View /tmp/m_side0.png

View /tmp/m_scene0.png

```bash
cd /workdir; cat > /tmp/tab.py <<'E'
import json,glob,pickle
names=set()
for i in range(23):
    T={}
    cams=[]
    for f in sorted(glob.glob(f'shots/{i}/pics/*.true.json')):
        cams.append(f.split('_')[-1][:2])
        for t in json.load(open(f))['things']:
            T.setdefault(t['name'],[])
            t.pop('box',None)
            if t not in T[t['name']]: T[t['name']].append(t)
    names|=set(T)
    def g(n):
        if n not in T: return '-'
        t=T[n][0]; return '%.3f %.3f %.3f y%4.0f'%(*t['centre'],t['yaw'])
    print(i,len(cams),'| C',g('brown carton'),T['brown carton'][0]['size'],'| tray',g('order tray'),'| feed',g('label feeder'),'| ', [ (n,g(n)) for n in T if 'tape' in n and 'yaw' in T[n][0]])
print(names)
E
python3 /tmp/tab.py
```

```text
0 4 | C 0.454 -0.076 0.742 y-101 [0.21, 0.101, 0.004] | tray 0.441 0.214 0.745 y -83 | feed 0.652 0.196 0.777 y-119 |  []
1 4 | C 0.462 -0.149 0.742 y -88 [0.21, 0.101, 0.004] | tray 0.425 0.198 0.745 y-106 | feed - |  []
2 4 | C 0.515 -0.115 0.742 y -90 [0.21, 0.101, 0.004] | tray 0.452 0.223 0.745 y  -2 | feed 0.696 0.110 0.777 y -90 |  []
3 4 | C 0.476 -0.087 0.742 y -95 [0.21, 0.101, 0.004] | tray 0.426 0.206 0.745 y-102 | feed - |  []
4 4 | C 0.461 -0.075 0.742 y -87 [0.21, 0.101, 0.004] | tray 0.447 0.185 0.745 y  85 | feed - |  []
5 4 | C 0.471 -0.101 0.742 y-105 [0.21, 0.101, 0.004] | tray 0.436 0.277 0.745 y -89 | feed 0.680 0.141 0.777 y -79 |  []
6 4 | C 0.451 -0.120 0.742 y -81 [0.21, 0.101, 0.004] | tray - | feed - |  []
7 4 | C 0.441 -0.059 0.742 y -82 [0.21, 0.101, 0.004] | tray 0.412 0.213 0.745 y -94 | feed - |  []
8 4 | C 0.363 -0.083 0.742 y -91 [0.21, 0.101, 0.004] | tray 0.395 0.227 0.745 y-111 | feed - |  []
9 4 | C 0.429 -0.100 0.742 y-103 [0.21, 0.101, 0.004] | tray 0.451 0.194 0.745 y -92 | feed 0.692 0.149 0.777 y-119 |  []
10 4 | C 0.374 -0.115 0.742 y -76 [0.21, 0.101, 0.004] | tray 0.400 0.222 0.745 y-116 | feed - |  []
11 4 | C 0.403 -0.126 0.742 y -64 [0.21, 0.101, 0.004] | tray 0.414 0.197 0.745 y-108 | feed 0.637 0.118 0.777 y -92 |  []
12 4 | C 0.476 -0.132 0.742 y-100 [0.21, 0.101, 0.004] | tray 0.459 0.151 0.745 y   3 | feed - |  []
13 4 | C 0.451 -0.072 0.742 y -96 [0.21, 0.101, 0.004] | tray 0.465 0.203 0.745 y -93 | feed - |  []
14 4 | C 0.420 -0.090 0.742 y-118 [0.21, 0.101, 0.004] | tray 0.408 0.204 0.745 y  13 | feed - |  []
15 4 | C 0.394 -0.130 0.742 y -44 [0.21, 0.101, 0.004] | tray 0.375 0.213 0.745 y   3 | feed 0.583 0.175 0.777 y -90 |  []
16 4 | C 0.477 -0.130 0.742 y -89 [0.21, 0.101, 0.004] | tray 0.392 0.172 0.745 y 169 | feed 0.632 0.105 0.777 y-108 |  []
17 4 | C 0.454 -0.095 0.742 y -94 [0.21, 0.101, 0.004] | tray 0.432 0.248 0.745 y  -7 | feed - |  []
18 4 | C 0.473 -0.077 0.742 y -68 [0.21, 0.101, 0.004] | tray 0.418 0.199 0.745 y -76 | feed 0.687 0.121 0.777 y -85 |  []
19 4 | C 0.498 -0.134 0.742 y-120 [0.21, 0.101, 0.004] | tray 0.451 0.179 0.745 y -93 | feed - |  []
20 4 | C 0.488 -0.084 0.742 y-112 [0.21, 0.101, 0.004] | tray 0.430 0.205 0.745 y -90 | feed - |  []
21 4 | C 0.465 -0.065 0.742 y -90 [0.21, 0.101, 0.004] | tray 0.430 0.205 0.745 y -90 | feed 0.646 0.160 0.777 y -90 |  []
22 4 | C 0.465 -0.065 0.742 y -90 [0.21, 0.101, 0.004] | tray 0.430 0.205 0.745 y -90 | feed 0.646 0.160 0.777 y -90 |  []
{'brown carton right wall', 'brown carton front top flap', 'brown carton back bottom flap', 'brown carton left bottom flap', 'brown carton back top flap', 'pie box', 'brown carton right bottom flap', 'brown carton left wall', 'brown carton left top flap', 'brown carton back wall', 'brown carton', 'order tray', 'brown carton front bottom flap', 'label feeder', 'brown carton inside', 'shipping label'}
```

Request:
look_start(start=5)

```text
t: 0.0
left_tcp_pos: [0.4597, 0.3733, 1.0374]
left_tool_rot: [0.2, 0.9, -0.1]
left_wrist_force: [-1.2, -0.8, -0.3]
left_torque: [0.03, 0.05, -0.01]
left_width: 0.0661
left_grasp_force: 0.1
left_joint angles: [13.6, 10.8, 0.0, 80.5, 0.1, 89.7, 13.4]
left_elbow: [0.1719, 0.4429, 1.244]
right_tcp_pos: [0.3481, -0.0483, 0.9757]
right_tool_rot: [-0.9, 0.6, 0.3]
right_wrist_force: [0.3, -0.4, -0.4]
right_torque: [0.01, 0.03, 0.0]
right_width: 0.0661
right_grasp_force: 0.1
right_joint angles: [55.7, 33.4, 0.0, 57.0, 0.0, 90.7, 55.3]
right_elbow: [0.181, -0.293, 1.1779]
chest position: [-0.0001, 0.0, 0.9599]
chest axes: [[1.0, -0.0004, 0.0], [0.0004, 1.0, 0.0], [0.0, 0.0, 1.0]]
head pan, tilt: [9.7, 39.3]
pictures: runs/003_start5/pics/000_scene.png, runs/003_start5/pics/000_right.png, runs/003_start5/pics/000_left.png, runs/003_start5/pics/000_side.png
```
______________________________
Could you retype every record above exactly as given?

View /tmp/m_side0.png

View /tmp/m_scene0.png

```bash
cd /workdir; cat > /tmp/tab.py <<'E'
import json,glob,pickle
names=set()
for i in range(23):
    T={}
    cams=[]
    for f in sorted(glob.glob(f'shots/{i}/pics/*.true.json')):
        cams.append(f.split('_')[-1][:2])
        for t in json.load(open(f))['things']:
            T.setdefault(t['name'],[])
            t.pop('box',None)
            if t not in T[t['name']]: T[t['name']].append(t)
    names|=set(T)
    def g(n):
        if n not in T: return '-'
        t=T[n][0]; return '%.3f %.3f %.3f y%4.0f'%(*t['centre'],t['yaw'])
    print(i,len(cams),'| C',g('brown carton'),T['brown carton'][0]['size'],'| tray',g('order tray'),'| feed',g('label feeder'),'| ', [ (n,g(n)) for n in T if 'tape' in n and 'yaw' in T[n][0]])
print(names)
E
python3 /tmp/tab.py
```

```text
0 4 | C 0.454 -0.076 0.742 y-101 [0.21, 0.101, 0.004] | tray 0.441 0.214 0.745 y -83 | feed 0.652 0.196 0.777 y-119 |  []
1 4 | C 0.462 -0.149 0.742 y -88 [0.21, 0.101, 0.004] | tray 0.425 0.198 0.745 y-106 | feed - |  []
2 4 | C 0.515 -0.115 0.742 y -90 [0.21, 0.101, 0.004] | tray 0.452 0.223 0.745 y  -2 | feed 0.696 0.110 0.777 y -90 |  []
3 4 | C 0.476 -0.087 0.742 y -95 [0.21, 0.101, 0.004] | tray 0.426 0.206 0.745 y-102 | feed - |  []
4 4 | C 0.461 -0.075 0.742 y -87 [0.21, 0.101, 0.004] | tray 0.447 0.185 0.745 y  85 | feed - |  []
5 4 | C 0.471 -0.101 0.742 y-105 [0.21, 0.101, 0.004] | tray 0.436 0.277 0.745 y -89 | feed 0.680 0.141 0.777 y -79 |  []
6 4 | C 0.451 -0.120 0.742 y -81 [0.21, 0.101, 0.004] | tray - | feed - |  []
7 4 | C 0.441 -0.059 0.742 y -82 [0.21, 0.101, 0.004] | tray 0.412 0.213 0.745 y -94 | feed - |  []
8 4 | C 0.363 -0.083 0.742 y -91 [0.21, 0.101, 0.004] | tray 0.395 0.227 0.745 y-111 | feed - |  []
9 4 | C 0.429 -0.100 0.742 y-103 [0.21, 0.101, 0.004] | tray 0.451 0.194 0.745 y -92 | feed 0.692 0.149 0.777 y-119 |  []
10 4 | C 0.374 -0.115 0.742 y -76 [0.21, 0.101, 0.004] | tray 0.400 0.222 0.745 y-116 | feed - |  []
11 4 | C 0.403 -0.126 0.742 y -64 [0.21, 0.101, 0.004] | tray 0.414 0.197 0.745 y-108 | feed 0.637 0.118 0.777 y -92 |  []
12 4 | C 0.476 -0.132 0.742 y-100 [0.21, 0.101, 0.004] | tray 0.459 0.151 0.745 y   3 | feed - |  []
13 4 | C 0.451 -0.072 0.742 y -96 [0.21, 0.101, 0.004] | tray 0.465 0.203 0.745 y -93 | feed - |  []
14 4 | C 0.420 -0.090 0.742 y-118 [0.21, 0.101, 0.004] | tray 0.408 0.204 0.745 y  13 | feed - |  []
15 4 | C 0.394 -0.130 0.742 y -44 [0.21, 0.101, 0.004] | tray 0.375 0.213 0.745 y   3 | feed 0.583 0.175 0.777 y -90 |  []
16 4 | C 0.477 -0.130 0.742 y -89 [0.21, 0.101, 0.004] | tray 0.392 0.172 0.745 y 169 | feed 0.632 0.105 0.777 y-108 |  []
17 4 | C 0.454 -0.095 0.742 y -94 [0.21, 0.101, 0.004] | tray 0.432 0.248 0.745 y  -7 | feed - |  []
18 4 | C 0.473 -0.077 0.742 y -68 [0.21, 0.101, 0.004] | tray 0.418 0.199 0.745 y -76 | feed 0.687 0.121 0.777 y -85 |  []
19 4 | C 0.498 -0.134 0.742 y-120 [0.21, 0.101, 0.004] | tray 0.451 0.179 0.745 y -93 | feed - |  []
20 4 | C 0.488 -0.084 0.742 y-112 [0.21, 0.101, 0.004] | tray 0.430 0.205 0.745 y -90 | feed - |  []
21 4 | C 0.465 -0.065 0.742 y -90 [0.21, 0.101, 0.004] | tray 0.430 0.205 0.745 y -90 | feed 0.646 0.160 0.777 y -90 |  []
22 4 | C 0.465 -0.065 0.742 y -90 [0.21, 0.101, 0.004] | tray 0.430 0.205 0.745 y -90 | feed 0.646 0.160 0.777 y -90 |  []
{'brown carton right wall', 'brown carton front top flap', 'brown carton back bottom flap', 'brown carton left bottom flap', 'brown carton back top flap', 'pie box', 'brown carton right bottom flap', 'brown carton left wall', 'brown carton left top flap', 'brown carton back wall', 'brown carton', 'order tray', 'brown carton front bottom flap', 'label feeder', 'brown carton inside', 'shipping label'}
```

Request:
look_start(start=5)

```text
t: 0.0
left_tcp_pos: [0.4597, 0.3733, 1.0374]
left_tool_rot: [0.2, 0.9, -0.1]
left_wrist_force: [-1.2, -0.8, -0.3]
left_torque: [0.03, 0.05, -0.01]
left_width: 0.0661
left_grasp_force: 0.1
left_joint angles: [13.6, 10.8, 0.0, 80.5, 0.1, 89.7, 13.4]
left_elbow: [0.1719, 0.4429, 1.244]
right_tcp_pos: [0.3481, -0.0483, 0.9757]
right_tool_rot: [-0.9, 0.6, 0.3]
right_wrist_force: [0.3, -0.4, -0.4]
right_torque: [0.01, 0.03, 0.0]
right_width: 0.0661
right_grasp_force: 0.1
right_joint angles: [55.7, 33.4, 0.0, 57.0, 0.0, 90.7, 55.3]
right_elbow: [0.181, -0.293, 1.1779]
chest position: [-0.0001, 0.0, 0.9599]
chest axes: [[1.0, -0.0004, 0.0], [0.0004, 1.0, 0.0], [0.0, 0.0, 1.0]]
head pan, tilt: [9.7, 39.3]
pictures: runs/003_start5/pics/000_scene.png, runs/003_start5/pics/000_right.png, runs/003_start5/pics/000_left.png, runs/003_start5/pics/000_side.png
```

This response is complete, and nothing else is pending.